In some countries (and remember, it can vary from country to country and sometimes even from state to state):
- Without a will, most of your estate goes to your children, not your surviving spouse. Maybe that’s what you would prefer to have happen :-). If not, I strongly suggest you do something about it. As a minimum, do check the position!
- If you separate from your spouse your old will leaving him or her part or all of your estate remains valid. If that’s what you want, then you can leave it as it is. If not, then do something about it!
- Property you own jointly with another may automatically go to the survivor – do not assume that your intended beneficiary will inherit your half. It all depends on whether the property is held as tenants in common or join tenants. If you’re not sure, do check!
- What happens if you leave your estate to your spouse and they re-marry a con-artist, how much will be left for your children?
- If you leave property to children without sensible limitations in place, they can spend the lot the minute they turn eighteen!
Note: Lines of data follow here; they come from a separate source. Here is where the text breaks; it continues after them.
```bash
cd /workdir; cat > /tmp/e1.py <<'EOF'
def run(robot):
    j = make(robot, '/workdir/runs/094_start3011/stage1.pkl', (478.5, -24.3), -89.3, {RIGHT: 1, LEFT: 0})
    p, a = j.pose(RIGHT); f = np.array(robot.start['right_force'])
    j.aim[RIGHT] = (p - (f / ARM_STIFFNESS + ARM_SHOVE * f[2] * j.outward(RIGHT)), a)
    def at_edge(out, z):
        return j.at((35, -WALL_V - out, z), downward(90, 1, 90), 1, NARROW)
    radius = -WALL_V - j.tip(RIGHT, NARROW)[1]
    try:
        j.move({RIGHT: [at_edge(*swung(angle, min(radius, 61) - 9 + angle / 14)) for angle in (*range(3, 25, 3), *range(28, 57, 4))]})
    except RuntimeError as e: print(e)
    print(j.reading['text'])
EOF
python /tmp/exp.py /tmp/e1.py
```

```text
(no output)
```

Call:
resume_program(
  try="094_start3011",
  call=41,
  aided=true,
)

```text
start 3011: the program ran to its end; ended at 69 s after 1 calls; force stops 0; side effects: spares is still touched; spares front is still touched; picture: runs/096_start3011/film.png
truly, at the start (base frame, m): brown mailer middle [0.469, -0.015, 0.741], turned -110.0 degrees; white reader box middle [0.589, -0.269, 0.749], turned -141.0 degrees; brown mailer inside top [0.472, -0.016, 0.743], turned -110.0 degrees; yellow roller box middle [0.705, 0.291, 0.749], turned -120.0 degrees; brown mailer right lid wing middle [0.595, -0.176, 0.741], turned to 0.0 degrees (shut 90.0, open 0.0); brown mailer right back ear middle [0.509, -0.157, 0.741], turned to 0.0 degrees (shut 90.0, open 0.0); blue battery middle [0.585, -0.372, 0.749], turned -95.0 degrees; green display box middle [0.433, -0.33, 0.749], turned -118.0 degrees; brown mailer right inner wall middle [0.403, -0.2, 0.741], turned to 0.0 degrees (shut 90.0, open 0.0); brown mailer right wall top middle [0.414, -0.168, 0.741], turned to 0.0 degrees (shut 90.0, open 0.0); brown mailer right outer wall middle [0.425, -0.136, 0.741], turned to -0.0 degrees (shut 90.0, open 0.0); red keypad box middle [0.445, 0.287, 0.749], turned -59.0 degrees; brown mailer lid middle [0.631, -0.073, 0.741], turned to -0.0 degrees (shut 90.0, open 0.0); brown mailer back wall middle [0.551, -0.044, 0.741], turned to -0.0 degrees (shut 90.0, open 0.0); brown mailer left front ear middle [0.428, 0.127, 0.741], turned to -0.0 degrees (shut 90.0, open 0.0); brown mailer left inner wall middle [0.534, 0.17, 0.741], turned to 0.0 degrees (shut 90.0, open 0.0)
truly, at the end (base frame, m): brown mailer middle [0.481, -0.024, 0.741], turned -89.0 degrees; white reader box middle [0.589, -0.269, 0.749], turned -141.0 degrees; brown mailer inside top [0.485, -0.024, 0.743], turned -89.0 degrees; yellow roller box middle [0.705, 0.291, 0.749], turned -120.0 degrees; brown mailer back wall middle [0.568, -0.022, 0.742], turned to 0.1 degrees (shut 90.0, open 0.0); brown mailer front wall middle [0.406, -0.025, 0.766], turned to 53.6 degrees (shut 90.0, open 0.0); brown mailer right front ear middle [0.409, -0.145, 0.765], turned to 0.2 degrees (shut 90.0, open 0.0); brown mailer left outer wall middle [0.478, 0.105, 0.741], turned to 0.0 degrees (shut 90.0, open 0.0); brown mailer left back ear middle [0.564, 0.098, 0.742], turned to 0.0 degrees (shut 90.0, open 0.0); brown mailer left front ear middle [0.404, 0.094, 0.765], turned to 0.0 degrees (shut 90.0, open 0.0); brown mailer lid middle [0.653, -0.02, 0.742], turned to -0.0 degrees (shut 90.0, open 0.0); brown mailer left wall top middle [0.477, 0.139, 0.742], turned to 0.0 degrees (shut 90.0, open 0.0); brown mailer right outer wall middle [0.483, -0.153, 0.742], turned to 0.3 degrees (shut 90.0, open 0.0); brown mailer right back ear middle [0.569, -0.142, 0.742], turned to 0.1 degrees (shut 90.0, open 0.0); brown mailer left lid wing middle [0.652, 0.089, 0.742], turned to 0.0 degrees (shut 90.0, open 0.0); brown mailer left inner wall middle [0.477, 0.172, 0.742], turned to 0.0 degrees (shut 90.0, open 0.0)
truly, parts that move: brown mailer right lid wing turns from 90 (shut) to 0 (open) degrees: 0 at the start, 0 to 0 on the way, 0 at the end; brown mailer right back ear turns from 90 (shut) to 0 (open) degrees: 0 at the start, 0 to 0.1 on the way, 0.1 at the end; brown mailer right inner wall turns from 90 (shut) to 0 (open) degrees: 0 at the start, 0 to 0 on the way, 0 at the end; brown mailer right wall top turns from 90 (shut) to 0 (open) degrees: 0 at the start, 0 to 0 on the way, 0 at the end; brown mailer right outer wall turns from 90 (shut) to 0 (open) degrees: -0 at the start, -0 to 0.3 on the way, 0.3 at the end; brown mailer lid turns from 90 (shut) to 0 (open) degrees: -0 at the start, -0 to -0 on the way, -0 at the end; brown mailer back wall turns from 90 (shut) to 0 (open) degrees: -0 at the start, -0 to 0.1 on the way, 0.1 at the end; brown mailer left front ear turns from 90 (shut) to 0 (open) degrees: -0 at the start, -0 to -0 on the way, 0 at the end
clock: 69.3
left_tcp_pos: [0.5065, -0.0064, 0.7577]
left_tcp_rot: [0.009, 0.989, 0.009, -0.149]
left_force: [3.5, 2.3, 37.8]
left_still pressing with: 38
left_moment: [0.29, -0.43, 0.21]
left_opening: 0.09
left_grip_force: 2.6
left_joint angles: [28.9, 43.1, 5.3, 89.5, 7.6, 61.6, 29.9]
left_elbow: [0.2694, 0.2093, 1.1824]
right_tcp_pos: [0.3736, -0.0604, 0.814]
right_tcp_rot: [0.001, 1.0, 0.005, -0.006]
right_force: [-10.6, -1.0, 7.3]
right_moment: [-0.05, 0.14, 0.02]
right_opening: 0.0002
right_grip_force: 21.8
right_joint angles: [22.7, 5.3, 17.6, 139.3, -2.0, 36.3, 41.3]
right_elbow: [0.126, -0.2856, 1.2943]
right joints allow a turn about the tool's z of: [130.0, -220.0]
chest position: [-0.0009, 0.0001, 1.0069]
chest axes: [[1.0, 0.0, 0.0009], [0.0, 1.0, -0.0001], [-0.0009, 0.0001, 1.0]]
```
In most countries, beneficiaries are entitled at 18. You can nominate a later age if you wish (i.e. 21, 25 or 30). Ask yourself, what would you have done with an inheritance at 18?
- If you leave property to a charity without a special provision in your will – the other beneficiaries may end up having to wear any taxes on the gift.
It is difficult in an article such as this to cover all eventualities. What this article is meant to do is to highlight to you the importance of having a will … wherever you may live. Many people do use off-the-shelf Will templates that they buy online. Some charities do offer a free Will service if you include a donation in your Will to the charity. However, if your estate is complicated or substantial I strongly recommend that you meet with a properly qualified professional to prepare your Will for you.
Finally, ask yourself – If something ever happen to you, would your loved ones know where to find everything they will need to wind up your estate? Will they know where to find your Will? What about the titles to the properties you may have? Will they know about the life insurance policies you may have? What about the passwords to all your important logins? I witnessed many of my clients go through the problems and emotional trauma when their partner pass without leaving sufficient information behind as they spend hours trying to locate documents that we needed to wind up the estate.
As a result, I created a Personal Organiser for my clients. If you spend a little time on this and complete the information in the Personal Organiser, AND make sure your loved ones know where to find this document, you will alleviate some of the emotional stress and trauma for those you leave behind. Isn’t it better to leave the bulk of your estate to your loved ones than to your advisors? Your family and close friends and relatives will be thankful if you make a Will. After all, you are not making your Will for YOU, you are making it for THEM.
Note: This article is not intended to constitute legal advice and must not be relied on as a substitute for legal advice. DO GET PROFESSIONAL ADVICE. Just remember, if you’re protecting (say) $10 million estate, paying $10,000 for a Will is but a drop in the ocean. Better to be safe than sorry! Having said all that … if you’re not fussed about giving all your money to the Taxman … or you don’t really care about those you leave behind, then do nothing. Don’t make a Will. Don’t make life simple for your loved ones. Make them suffer and earn your inheritance!